Выбрать главу

Время бесконечного счастья может быть только сакральным, поскольку видится верующему взгляду как сверхъестественная бесконечная повседневность в постоянном общении с богами, что предполагает стирание грани между профанным и сакральным временами в психологии верующего. Причем религии лишь в самом общем виде отвечают на вопрос о том, будут ли в том блаженном времени исполняться ритуалы и какие именно, либо вообще обходят данный вопрос. Грядущие времена обновления и всеобщего благоденствия без сомнения могут быть названы мифологическими, однако это нас вряд ли может удовлетворить, поскольку это слишком общее определение. Такие времена точнее обозначить как эсхатологические.

Для человека действительность всегда была обрамлена возможным, но в то же время он постоянно ощущал возможное как бесконечное, т. е. терял границы возможного, в том числе в своих эсхатологических исканиях. Он стремился вырваться за пределы своего бытия, но в его далеко идущих потенциальностях и особенно предвидениях нет место хаосу. Точнее — он очень желал этого. Хаос может быть только позади, впереди в худшем случае возможны неясности, не до конца видимые детали. Крайнее будущее будет дивно прекрасным, как Ра, потому, что там нет хаоса, который всегда пугает его. Относительно достоверности прогнозируемых сверхдалей ему, конечно, требуются подтверждения, но их всегда легко найти, если сверхдальнее будущее остро желаемо. Можно найти подтверждение у того, кому в первую очередь доверяешь, и в движении собственной души, чтобы освободиться от страха брошенности как предчувствия смерти, в которой, кроме абсолютной тьмы, нет ничего.
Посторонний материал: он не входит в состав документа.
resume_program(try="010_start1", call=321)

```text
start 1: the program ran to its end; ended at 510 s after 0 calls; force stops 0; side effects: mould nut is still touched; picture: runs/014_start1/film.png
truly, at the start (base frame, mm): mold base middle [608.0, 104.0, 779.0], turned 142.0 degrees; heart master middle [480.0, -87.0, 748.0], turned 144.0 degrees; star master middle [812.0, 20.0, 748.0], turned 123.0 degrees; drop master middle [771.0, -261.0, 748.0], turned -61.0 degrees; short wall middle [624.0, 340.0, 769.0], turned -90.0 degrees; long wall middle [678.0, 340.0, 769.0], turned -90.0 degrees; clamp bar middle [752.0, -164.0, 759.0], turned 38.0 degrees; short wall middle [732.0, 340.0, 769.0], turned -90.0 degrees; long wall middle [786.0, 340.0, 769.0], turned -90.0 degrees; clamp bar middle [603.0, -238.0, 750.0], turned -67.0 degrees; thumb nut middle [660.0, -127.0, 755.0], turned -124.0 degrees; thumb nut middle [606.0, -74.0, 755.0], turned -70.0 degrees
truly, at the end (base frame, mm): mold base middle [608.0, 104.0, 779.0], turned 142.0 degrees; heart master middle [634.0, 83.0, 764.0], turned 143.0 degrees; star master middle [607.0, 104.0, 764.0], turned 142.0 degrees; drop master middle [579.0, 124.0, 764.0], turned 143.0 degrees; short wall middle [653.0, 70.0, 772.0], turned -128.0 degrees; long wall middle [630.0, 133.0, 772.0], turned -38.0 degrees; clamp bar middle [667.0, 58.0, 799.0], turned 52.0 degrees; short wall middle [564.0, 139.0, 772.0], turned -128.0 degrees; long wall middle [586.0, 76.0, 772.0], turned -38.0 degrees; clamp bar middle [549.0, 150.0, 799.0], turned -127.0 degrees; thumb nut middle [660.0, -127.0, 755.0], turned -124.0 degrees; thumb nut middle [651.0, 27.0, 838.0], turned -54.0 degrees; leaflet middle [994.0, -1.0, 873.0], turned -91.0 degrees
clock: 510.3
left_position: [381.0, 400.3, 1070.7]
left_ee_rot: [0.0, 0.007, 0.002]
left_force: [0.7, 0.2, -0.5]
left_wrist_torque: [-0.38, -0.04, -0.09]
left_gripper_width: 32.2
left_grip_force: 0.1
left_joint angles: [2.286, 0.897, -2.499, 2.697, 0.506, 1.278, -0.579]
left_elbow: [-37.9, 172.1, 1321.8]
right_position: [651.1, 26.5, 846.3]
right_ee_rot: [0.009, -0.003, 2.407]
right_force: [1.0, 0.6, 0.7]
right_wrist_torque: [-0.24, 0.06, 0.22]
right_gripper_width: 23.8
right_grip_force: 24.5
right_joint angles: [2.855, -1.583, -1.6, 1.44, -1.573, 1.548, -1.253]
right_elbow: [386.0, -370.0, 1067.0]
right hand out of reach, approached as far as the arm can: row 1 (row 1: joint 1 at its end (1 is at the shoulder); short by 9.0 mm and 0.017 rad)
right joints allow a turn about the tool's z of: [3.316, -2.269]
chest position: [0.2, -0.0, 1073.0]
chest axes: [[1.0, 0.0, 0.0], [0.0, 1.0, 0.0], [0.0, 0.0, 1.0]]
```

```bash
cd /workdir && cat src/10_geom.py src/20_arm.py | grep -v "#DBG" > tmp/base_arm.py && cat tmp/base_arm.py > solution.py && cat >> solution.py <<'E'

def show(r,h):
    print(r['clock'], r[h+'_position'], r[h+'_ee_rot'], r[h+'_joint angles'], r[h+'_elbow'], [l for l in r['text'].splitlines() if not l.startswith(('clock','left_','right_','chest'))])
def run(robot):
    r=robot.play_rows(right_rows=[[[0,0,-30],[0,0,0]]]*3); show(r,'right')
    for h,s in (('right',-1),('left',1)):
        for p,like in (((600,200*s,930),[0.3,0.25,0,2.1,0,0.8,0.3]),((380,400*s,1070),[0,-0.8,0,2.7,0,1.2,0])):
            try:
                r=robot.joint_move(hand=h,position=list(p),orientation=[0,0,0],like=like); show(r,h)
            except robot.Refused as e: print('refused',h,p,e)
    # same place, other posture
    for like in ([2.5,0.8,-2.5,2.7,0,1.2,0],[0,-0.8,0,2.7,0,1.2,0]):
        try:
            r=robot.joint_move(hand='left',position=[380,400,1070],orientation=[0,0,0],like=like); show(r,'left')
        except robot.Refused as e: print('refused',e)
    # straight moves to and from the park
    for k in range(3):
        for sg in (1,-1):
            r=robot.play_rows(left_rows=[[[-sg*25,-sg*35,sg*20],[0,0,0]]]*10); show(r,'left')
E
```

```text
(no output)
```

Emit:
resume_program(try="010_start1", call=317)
В тех границах человеческого мира, которые познаны нами, не имеется никаких оснований для уверенного прогнозирования будущего, тем более сверхдальнего. Хотя нельзя не признать, что потребность в прогнозе была всегда. Умозрительный образ мира, созданный религией или утопическими учениями и несущий в себе указание на цель и смысл истории, совершенно неубедителен. Но по сравнению с политическими утопиями религиозная вера обладает тем несомненным преимуществом, что все связанные с ней предвидения покоятся на гарантиях того, кому верующий всецело доверяет. Христианская эсхатология не указывает на более или менее точную дату спасения, видимо, потому, что представляет самого человека как проблематичного и раздираемого противоречиями, в котором всегда боролись начала, и способствующие, и препятствующие его же спасению.

Марксизм проделал с религиозной эсхатологией нехитрую операцию, которую можно назвать секуляризацией: веру в откровение и спасение он переделал в веру в грядущее торжество всеобъемлющей идеи. Но было бы ошибкой думать, что между ними лежит пропасть. В сущности и религиозная вера в спасение тоже есть вера в торжество идеи. И в том и в другом случае речь идет о спасении, будущее находится здесь в прямой связи с непосредственно переживаемым настоящим. Мысль наделяется способностью устроить загробную судьбу человека, хотя общественное бытие на самом деле может порождать силы, готовые к его обновлению. Но религиозное и марксистское будущее мифологично, а время этого будущего сакрально. Человек с религиозным или марксистским мировоззрением уходит в это будущее как в психологическое убежище от всех повседневных болезненных проблем и катастроф. Соответствующие мировоззренческие системы рассматривают такое убежище едва ли не самым главным своим идентификационным признаком. Смысл бытия видится ими не в мгновении, не в настоящем, а в вечности, не во всякий раз переживаемой конкретности, а только в абстрактной эсхатологической виртуальности. Христианин не утверждает, что знает своего Бога, но это не только не мешает ему верить в него и в грядущее царство божье, а, напротив, способствует его вере, поскольку она освящена таинственным светом всемогущего. Марксист же полагает, что свое божество он знает очень хорошо, не подозревая, что оно давно мифологизировано.